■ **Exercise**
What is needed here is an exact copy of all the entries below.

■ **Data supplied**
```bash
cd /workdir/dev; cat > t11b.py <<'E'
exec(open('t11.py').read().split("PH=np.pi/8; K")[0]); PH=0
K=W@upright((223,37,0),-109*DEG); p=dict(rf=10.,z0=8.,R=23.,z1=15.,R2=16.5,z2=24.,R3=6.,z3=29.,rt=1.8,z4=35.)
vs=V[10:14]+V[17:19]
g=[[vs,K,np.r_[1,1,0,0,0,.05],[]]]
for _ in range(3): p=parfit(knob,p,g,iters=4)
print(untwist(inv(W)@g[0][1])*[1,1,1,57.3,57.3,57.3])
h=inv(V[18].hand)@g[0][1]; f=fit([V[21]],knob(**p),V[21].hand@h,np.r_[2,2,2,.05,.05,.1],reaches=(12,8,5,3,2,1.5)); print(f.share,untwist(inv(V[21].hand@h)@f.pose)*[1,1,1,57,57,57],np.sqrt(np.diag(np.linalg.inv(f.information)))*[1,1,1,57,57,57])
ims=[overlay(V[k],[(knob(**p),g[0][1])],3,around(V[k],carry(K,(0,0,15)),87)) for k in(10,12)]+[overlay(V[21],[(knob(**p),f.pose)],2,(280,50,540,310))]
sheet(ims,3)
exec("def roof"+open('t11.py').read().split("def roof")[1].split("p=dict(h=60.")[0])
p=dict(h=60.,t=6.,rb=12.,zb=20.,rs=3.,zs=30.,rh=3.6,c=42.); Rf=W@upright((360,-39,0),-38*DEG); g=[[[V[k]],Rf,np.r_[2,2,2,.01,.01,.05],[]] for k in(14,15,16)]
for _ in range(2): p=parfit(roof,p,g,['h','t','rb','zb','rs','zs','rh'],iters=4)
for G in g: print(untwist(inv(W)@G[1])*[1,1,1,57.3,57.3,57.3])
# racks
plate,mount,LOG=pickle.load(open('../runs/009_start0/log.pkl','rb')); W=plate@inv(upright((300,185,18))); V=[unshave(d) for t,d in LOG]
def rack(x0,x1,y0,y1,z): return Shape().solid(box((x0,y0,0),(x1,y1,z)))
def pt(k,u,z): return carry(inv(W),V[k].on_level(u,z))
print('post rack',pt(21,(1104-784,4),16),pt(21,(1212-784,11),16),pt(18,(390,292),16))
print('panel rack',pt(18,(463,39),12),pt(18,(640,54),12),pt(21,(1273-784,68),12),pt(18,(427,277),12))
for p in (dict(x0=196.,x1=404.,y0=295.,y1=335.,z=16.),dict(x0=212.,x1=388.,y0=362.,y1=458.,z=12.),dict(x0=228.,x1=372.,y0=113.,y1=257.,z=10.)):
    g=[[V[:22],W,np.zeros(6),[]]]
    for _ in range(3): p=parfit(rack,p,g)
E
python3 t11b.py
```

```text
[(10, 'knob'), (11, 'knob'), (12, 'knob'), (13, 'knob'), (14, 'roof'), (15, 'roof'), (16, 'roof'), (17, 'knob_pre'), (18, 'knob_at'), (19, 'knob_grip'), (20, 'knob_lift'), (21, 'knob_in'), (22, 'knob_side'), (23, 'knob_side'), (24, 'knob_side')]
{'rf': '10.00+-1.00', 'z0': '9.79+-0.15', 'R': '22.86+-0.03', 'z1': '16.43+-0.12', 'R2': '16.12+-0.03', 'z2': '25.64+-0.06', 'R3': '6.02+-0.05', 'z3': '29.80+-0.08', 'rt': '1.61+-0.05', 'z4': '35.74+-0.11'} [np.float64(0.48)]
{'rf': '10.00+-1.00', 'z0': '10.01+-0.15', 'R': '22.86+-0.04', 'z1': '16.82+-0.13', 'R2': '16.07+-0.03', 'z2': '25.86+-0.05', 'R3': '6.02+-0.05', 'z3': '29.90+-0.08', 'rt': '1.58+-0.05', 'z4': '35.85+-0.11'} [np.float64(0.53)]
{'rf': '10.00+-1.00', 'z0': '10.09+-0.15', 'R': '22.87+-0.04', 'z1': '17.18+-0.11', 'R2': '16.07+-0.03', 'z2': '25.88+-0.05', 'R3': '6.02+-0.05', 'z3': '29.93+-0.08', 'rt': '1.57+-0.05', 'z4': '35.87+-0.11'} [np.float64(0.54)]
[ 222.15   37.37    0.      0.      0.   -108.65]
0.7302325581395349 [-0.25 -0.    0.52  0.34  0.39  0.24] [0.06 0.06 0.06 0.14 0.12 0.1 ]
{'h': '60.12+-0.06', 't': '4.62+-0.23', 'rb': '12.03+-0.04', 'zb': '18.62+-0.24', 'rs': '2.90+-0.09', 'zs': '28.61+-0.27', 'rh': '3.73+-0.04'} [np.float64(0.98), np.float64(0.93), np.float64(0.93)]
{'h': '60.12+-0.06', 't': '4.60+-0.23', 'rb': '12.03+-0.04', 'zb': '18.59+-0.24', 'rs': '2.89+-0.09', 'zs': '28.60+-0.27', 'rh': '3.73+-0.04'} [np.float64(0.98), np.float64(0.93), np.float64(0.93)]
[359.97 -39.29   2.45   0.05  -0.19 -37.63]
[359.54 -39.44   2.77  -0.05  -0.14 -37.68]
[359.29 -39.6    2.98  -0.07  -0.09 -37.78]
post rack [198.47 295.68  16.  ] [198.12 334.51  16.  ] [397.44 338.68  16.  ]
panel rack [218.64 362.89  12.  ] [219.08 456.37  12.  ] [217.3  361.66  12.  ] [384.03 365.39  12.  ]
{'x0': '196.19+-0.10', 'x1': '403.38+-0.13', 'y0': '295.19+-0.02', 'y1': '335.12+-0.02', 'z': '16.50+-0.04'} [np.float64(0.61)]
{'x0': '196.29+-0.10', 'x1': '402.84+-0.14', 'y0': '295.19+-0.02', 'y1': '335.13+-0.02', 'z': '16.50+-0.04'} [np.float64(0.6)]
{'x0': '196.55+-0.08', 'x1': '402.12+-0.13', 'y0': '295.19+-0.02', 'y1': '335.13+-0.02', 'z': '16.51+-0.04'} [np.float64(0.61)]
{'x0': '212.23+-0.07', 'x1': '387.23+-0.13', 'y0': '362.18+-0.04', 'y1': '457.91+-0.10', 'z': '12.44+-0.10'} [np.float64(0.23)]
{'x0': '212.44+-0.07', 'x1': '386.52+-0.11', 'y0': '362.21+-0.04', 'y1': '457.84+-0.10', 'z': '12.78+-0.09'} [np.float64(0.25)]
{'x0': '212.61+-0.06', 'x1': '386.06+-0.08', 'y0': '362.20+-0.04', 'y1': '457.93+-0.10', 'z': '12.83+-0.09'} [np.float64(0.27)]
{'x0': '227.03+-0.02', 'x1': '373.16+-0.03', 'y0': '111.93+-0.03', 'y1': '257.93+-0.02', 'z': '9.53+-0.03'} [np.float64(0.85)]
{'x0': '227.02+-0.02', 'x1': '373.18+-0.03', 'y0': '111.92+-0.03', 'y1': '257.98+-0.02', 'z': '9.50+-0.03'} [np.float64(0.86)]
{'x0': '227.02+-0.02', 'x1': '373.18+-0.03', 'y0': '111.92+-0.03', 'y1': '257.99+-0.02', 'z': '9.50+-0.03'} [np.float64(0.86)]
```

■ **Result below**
```bash
cd /workdir/dev; cat > t11b.py <<'E'
exec(open('t11.py').read().split("PH=np.pi/8; K")[0]); PH=0
K=W@upright((223,37,0),-109*DEG); p=dict(rf=10.,z0=8.,R=23.,z1=15.,R2=16.5,z2=24.,R3=6.,z3=29.,rt=1.8,z4=35.)
vs=V[10:14]+V[17:19]
g=[[vs,K,np.r_[1,1,0,0,0,.05],[]]]
for _ in range(3): p=parfit(knob,p,g,iters=4)
print(untwist(inv(W)@g[0][1])*[1,1,1,57.3,57.3,57.3])
h=inv(V[18].hand)@g[0][1]; f=fit([V[21]],knob(**p),V[21].hand@h,np.r_[2,2,2,.05,.05,.1],reaches=(12,8,5,3,2,1.5)); print(f.share,untwist(inv(V[21].hand@h)@f.pose)*[1,1,1,57,57,57],np.sqrt(np.diag(np.linalg.inv(f.information)))*[1,1,1,57,57,57])
ims=[overlay(V[k],[(knob(**p),g[0][1])],3,around(V[k],carry(K,(0,0,15)),87)) for k in(10,12)]+[overlay(V[21],[(knob(**p),f.pose)],2,(280,50,540,310))]
sheet(ims,3)
exec("def roof"+open('t11.py').read().split("def roof")[1].split("p=dict(h=60.")[0])
p=dict(h=60.,t=6.,rb=12.,zb=20.,rs=3.,zs=30.,rh=3.6,c=42.); Rf=W@upright((360,-39,0),-38*DEG); g=[[[V[k]],Rf,np.r_[2,2,2,.01,.01,.05],[]] for k in(14,15,16)]
for _ in range(2): p=parfit(roof,p,g,['h','t','rb','zb','rs','zs','rh'],iters=4)
for G in g: print(untwist(inv(W)@G[1])*[1,1,1,57.3,57.3,57.3])
# racks
plate,mount,LOG=pickle.load(open('../runs/009_start0/log.pkl','rb')); W=plate@inv(upright((300,185,18))); V=[unshave(d) for t,d in LOG]
def rack(x0,x1,y0,y1,z): return Shape().solid(box((x0,y0,0),(x1,y1,z)))
def pt(k,u,z): return carry(inv(W),V[k].on_level(u,z))
print('post rack',pt(21,(1104-784,4),16),pt(21,(1212-784,11),16),pt(18,(390,292),16))
print('panel rack',pt(18,(463,39),12),pt(18,(640,54),12),pt(21,(1273-784,68),12),pt(18,(427,277),12))
for p in (dict(x0=196.,x1=404.,y0=295.,y1=335.,z=16.),dict(x0=212.,x1=388.,y0=362.,y1=458.,z=12.),dict(x0=228.,x1=372.,y0=113.,y1=257.,z=10.)):
    g=[[V[:22],W,np.zeros(6),[]]]
    for _ in range(3): p=parfit(rack,p,g)
E
python3 t11b.py
```

```text
[(10, 'knob'), (11, 'knob'), (12, 'knob'), (13, 'knob'), (14, 'roof'), (15, 'roof'), (16, 'roof'), (17, 'knob_pre'), (18, 'knob_at'), (19, 'knob_grip'), (20, 'knob_lift'), (21, 'knob_in'), (22, 'knob_side'), (23, 'knob_side'), (24, 'knob_side')]
{'rf': '10.00+-1.00', 'z0': '9.79+-0.15', 'R': '22.86+-0.03', 'z1': '16.43+-0.12', 'R2': '16.12+-0.03', 'z2': '25.64+-0.06', 'R3': '6.02+-0.05', 'z3': '29.80+-0.08', 'rt': '1.61+-0.05', 'z4': '35.74+-0.11'} [np.float64(0.48)]
{'rf': '10.00+-1.00', 'z0': '10.01+-0.15', 'R': '22.86+-0.04', 'z1': '16.82+-0.13', 'R2': '16.07+-0.03', 'z2': '25.86+-0.05', 'R3': '6.02+-0.05', 'z3': '29.90+-0.08', 'rt': '1.58+-0.05', 'z4': '35.85+-0.11'} [np.float64(0.53)]
{'rf': '10.00+-1.00', 'z0': '10.09+-0.15', 'R': '22.87+-0.04', 'z1': '17.18+-0.11', 'R2': '16.07+-0.03', 'z2': '25.88+-0.05', 'R3': '6.02+-0.05', 'z3': '29.93+-0.08', 'rt': '1.57+-0.05', 'z4': '35.87+-0.11'} [np.float64(0.54)]
[ 222.15   37.37    0.      0.      0.   -108.65]
0.7302325581395349 [-0.25 -0.    0.52  0.34  0.39  0.24] [0.06 0.06 0.06 0.14 0.12 0.1 ]
{'h': '60.12+-0.06', 't': '4.62+-0.23', 'rb': '12.03+-0.04', 'zb': '18.62+-0.24', 'rs': '2.90+-0.09', 'zs': '28.61+-0.27', 'rh': '3.73+-0.04'} [np.float64(0.98), np.float64(0.93), np.float64(0.93)]
{'h': '60.12+-0.06', 't': '4.60+-0.23', 'rb': '12.03+-0.04', 'zb': '18.59+-0.24', 'rs': '2.89+-0.09', 'zs': '28.60+-0.27', 'rh': '3.73+-0.04'} [np.float64(0.98), np.float64(0.93), np.float64(0.93)]
[359.97 -39.29   2.45   0.05  -0.19 -37.63]
[359.54 -39.44   2.77  -0.05  -0.14 -37.68]
[359.29 -39.6    2.98  -0.07  -0.09 -37.78]
post rack [198.47 295.68  16.  ] [198.12 334.51  16.  ] [397.44 338.68  16.  ]
panel rack [218.64 362.89  12.  ] [219.08 456.37  12.  ] [217.3  361.66  12.  ] [384.03 365.39  12.  ]
{'x0': '196.19+-0.10', 'x1': '403.38+-0.13', 'y0': '295.19+-0.02', 'y1': '335.12+-0.02', 'z': '16.50+-0.04'} [np.float64(0.61)]
{'x0': '196.29+-0.10', 'x1': '402.84+-0.14', 'y0': '295.19+-0.02', 'y1': '335.13+-0.02', 'z': '16.50+-0.04'} [np.float64(0.6)]
{'x0': '196.55+-0.08', 'x1': '402.12+-0.13', 'y0': '295.19+-0.02', 'y1': '335.13+-0.02', 'z': '16.51+-0.04'} [np.float64(0.61)]
{'x0': '212.23+-0.07', 'x1': '387.23+-0.13', 'y0': '362.18+-0.04', 'y1': '457.91+-0.10', 'z': '12.44+-0.10'} [np.float64(0.23)]
{'x0': '212.44+-0.07', 'x1': '386.52+-0.11', 'y0': '362.21+-0.04', 'y1': '457.84+-0.10', 'z': '12.78+-0.09'} [np.float64(0.25)]
{'x0': '212.61+-0.06', 'x1': '386.06+-0.08', 'y0': '362.20+-0.04', 'y1': '457.93+-0.10', 'z': '12.83+-0.09'} [np.float64(0.27)]
{'x0': '227.03+-0.02', 'x1': '373.16+-0.03', 'y0': '111.93+-0.03', 'y1': '257.93+-0.02', 'z': '9.53+-0.03'} [np.float64(0.85)]
{'x0': '227.02+-0.02', 'x1': '373.18+-0.03', 'y0': '111.92+-0.03', 'y1': '257.98+-0.02', 'z': '9.50+-0.03'} [np.float64(0.86)]
{'x0': '227.02+-0.02', 'x1': '373.18+-0.03', 'y0': '111.92+-0.03', 'y1': '257.99+-0.02', 'z': '9.50+-0.03'} [np.float64(0.86)]
```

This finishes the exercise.